Biblical diet 'unhealthy'

Jan 13, 2009
A grain silo - a communal location for storing grain - in Meggido, Israel, dating from 8th century BCE. The grain silo had a capacity of 450 cubic metres (photo: Nathan MacDonald).

A new study into the diet of ancient Israel has revealed that far from being 'the land of milk and honey', its inhabitants suffered from the lack of a balanced diet.

Dr Nathan MacDonald, a theologian at the University of St Andrews, carried out a careful examination of the ancient diet using biblical texts and archaeological evidence.

The study disputes the misconception held by many that the Bible provides not just religious instruction and moral guidance, but the recipe for healthy living. In North America, books based on the diet of the Bible such as What Did Jesus Eat, The Maker's Diet and The Bible's Seven Steps to Healthy Living are bestsellers. In fact, the new research finds that the biblical diet wasn't healthy at all.

Dr MacDonald, a lecturer in the Old Testament, explained, "Though many people have thought otherwise, the evidence is that the diet in biblical times was not very healthy. Except for times of famine and food shortage - which were relatively frequent - it provided the necessary calories, but was lacking in certain key vitamins and minerals.

"A number of books propound a biblical diet because it is thought to be a low fat, high fibre diet. True, many Israelites rarely ate meat, but vegetables and fruit also featured far less than they needed to.
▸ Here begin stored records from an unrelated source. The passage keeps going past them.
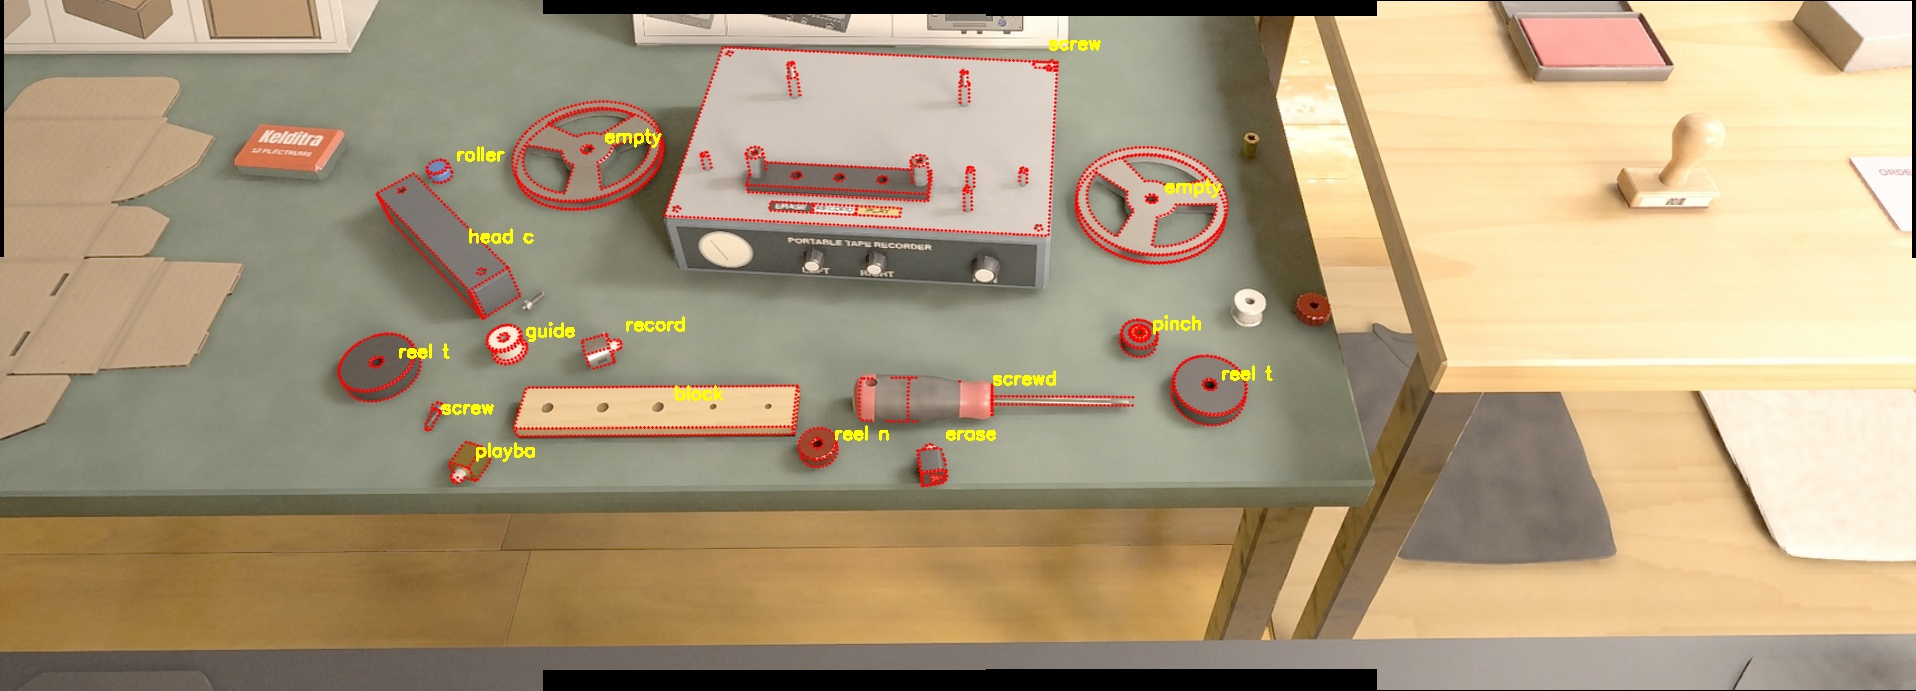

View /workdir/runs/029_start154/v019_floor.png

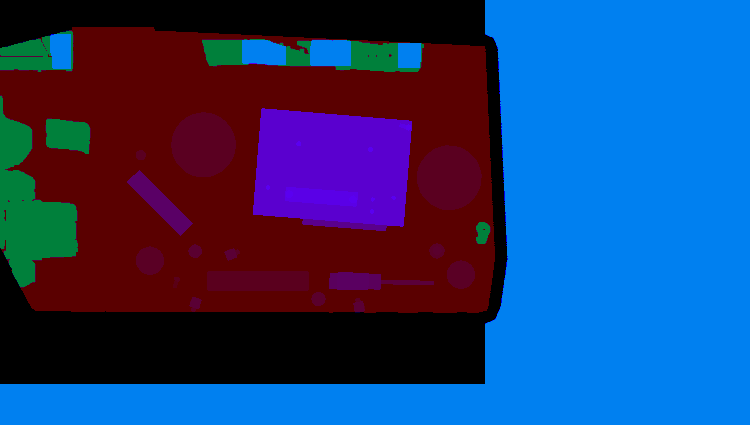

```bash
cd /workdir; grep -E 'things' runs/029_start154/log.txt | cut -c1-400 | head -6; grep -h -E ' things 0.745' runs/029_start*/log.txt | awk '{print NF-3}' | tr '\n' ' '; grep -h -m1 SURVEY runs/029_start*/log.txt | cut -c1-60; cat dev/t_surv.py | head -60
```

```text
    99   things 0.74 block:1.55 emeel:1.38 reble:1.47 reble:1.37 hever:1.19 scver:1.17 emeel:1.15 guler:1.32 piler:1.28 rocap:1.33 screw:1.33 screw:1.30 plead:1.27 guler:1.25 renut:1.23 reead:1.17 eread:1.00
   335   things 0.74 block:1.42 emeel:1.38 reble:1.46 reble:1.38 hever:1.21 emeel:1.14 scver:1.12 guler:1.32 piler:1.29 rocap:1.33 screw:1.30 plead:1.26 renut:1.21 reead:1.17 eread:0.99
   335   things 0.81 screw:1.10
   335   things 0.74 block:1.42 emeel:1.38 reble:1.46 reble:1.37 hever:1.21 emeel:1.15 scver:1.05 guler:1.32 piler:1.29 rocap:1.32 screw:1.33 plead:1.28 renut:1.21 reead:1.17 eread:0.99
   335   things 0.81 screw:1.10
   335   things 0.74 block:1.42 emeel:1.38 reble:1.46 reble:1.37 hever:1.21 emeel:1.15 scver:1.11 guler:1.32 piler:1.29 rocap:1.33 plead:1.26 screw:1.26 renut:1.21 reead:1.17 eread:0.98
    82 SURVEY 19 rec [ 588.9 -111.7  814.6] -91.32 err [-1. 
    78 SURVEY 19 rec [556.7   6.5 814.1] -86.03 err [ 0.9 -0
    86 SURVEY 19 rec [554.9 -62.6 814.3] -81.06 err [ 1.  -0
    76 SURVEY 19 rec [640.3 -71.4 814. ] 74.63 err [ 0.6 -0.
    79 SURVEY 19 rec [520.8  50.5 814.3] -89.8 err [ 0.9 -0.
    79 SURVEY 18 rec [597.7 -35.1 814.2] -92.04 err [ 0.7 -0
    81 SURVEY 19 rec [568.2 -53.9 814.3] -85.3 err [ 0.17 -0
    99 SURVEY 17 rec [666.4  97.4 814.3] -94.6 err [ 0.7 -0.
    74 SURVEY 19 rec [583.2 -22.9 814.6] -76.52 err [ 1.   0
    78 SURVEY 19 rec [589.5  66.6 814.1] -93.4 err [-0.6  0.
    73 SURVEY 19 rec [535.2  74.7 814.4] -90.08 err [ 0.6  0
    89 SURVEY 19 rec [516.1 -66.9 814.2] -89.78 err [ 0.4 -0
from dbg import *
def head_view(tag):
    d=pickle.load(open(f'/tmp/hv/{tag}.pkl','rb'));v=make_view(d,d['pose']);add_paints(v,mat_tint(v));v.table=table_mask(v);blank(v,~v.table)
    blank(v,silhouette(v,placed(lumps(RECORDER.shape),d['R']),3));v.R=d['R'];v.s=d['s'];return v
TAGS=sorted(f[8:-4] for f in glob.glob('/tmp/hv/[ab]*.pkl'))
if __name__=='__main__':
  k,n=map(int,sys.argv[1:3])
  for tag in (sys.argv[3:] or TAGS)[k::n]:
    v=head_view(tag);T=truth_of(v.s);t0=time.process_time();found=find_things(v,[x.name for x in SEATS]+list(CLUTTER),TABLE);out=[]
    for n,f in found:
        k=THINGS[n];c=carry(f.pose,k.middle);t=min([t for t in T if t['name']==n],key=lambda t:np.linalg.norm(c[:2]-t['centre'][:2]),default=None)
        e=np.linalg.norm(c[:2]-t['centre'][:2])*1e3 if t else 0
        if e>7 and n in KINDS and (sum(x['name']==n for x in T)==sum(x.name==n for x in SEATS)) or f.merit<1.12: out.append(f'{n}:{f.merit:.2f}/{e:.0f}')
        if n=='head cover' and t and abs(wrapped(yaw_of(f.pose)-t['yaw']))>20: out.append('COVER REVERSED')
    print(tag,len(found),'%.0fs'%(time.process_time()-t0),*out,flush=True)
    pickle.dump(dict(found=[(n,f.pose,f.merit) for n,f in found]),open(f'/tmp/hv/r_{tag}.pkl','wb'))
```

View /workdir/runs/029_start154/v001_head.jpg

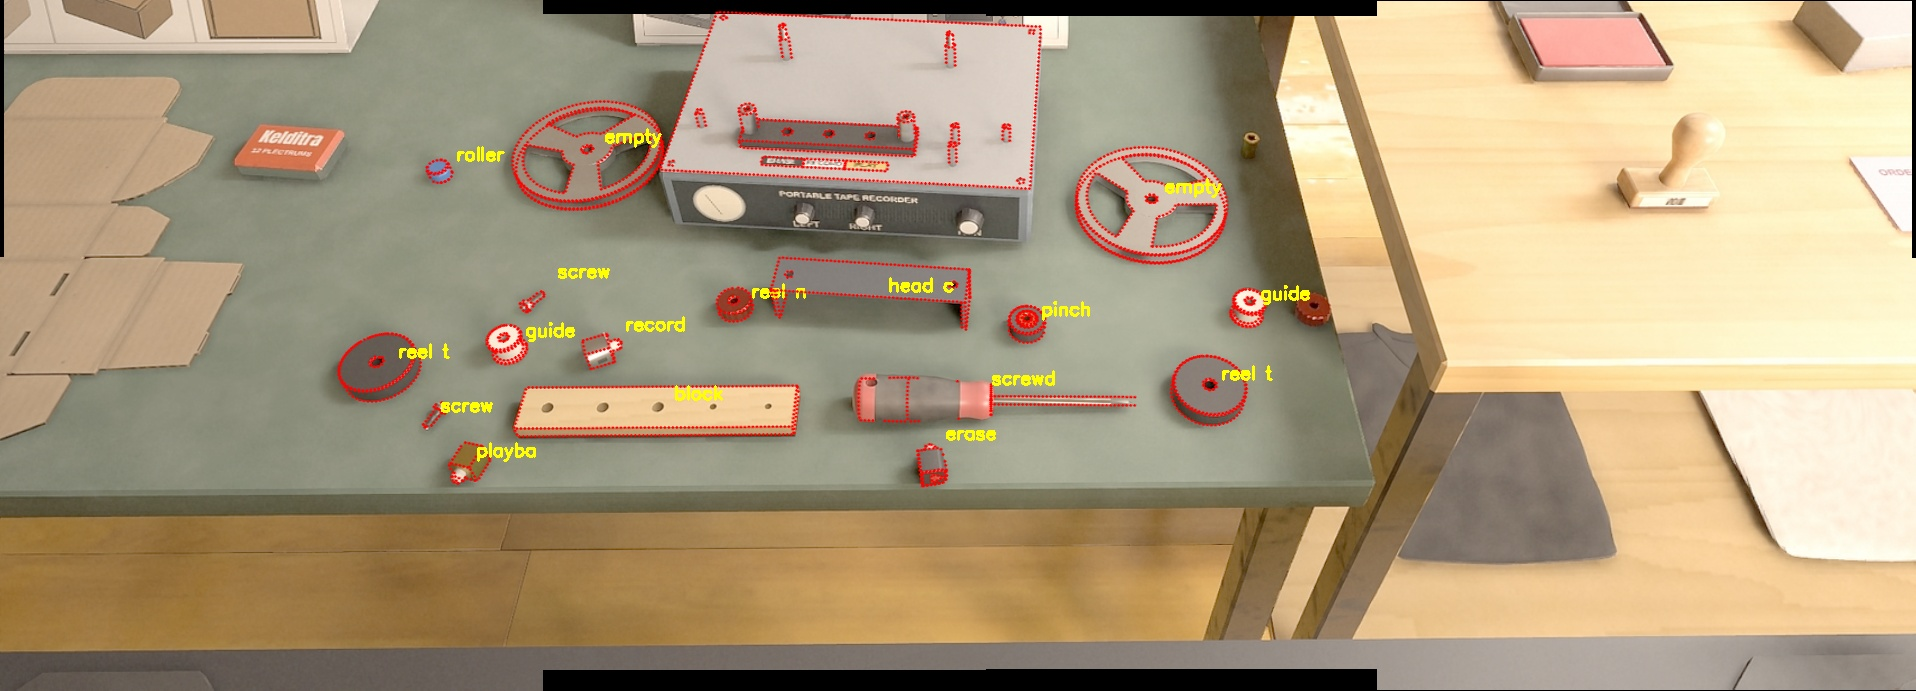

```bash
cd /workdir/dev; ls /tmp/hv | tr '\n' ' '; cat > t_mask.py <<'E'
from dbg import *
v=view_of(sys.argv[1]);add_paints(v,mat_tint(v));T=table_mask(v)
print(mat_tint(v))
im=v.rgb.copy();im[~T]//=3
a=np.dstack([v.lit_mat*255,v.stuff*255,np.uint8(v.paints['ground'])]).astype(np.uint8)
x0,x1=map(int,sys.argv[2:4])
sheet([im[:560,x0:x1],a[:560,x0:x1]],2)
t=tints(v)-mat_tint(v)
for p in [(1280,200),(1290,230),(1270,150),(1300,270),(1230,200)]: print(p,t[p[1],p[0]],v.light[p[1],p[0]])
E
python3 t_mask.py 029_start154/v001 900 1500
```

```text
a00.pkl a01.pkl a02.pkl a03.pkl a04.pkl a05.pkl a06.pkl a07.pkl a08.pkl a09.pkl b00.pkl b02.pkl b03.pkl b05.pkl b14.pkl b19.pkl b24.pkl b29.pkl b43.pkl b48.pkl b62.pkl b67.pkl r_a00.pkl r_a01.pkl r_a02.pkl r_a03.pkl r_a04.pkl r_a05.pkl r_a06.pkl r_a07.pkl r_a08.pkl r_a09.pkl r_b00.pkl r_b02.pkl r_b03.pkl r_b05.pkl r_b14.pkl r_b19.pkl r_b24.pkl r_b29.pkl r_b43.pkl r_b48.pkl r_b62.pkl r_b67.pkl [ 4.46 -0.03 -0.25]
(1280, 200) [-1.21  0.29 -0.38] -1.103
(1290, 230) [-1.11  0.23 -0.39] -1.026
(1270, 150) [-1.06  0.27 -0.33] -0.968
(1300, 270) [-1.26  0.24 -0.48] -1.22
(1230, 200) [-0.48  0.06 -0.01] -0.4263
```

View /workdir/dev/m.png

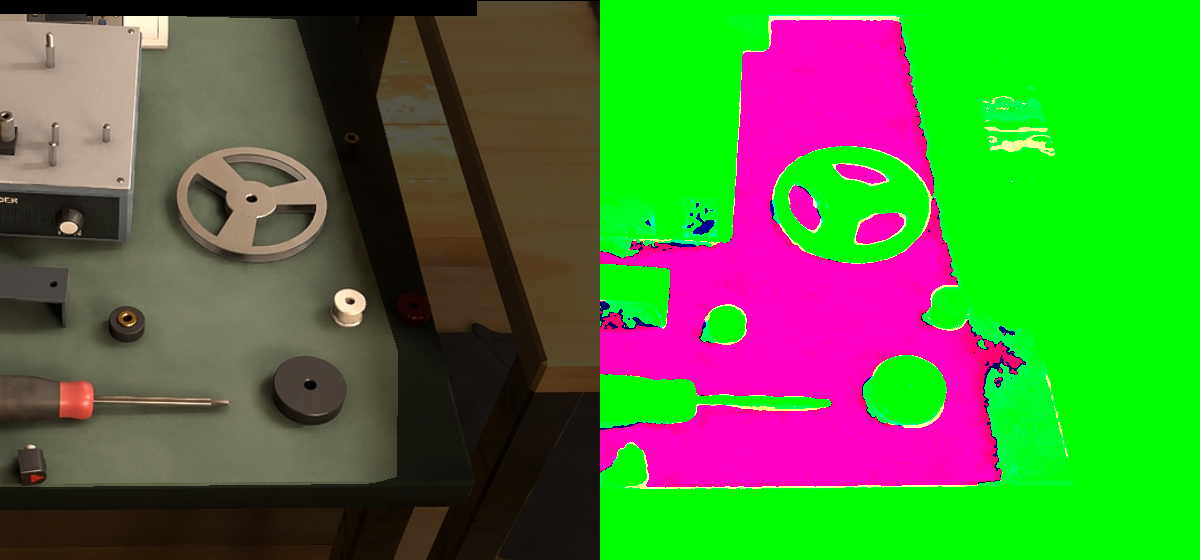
In reality, it was not a balanced diet."

Dr MacDonald's examination of diet in the time of the Bible included an in-depth analysis of biblical texts, comparative anthropological evidence, and archaeological finds. The study brings together evidence in a way that has never been done before.

The archaeological evidence was particularly insightful. Dr MacDonald commented, "Scientific examination of human bones from the Israelite period provides evidence of the poor nutritional status of the Israelites. Tests on human remains suggest cases of iron-deficiency anaemia. This is consistent with a diet that is high in flat bread and low in meat and vegetables. Pregnant women and children would have been especially vulnerable to malnutrition with consequences for the rest of their lives."

In studying the neglected topic of food and eating in the Old Testament, Dr MacDonald believes that the Bible has much to say about food that is still relevant today.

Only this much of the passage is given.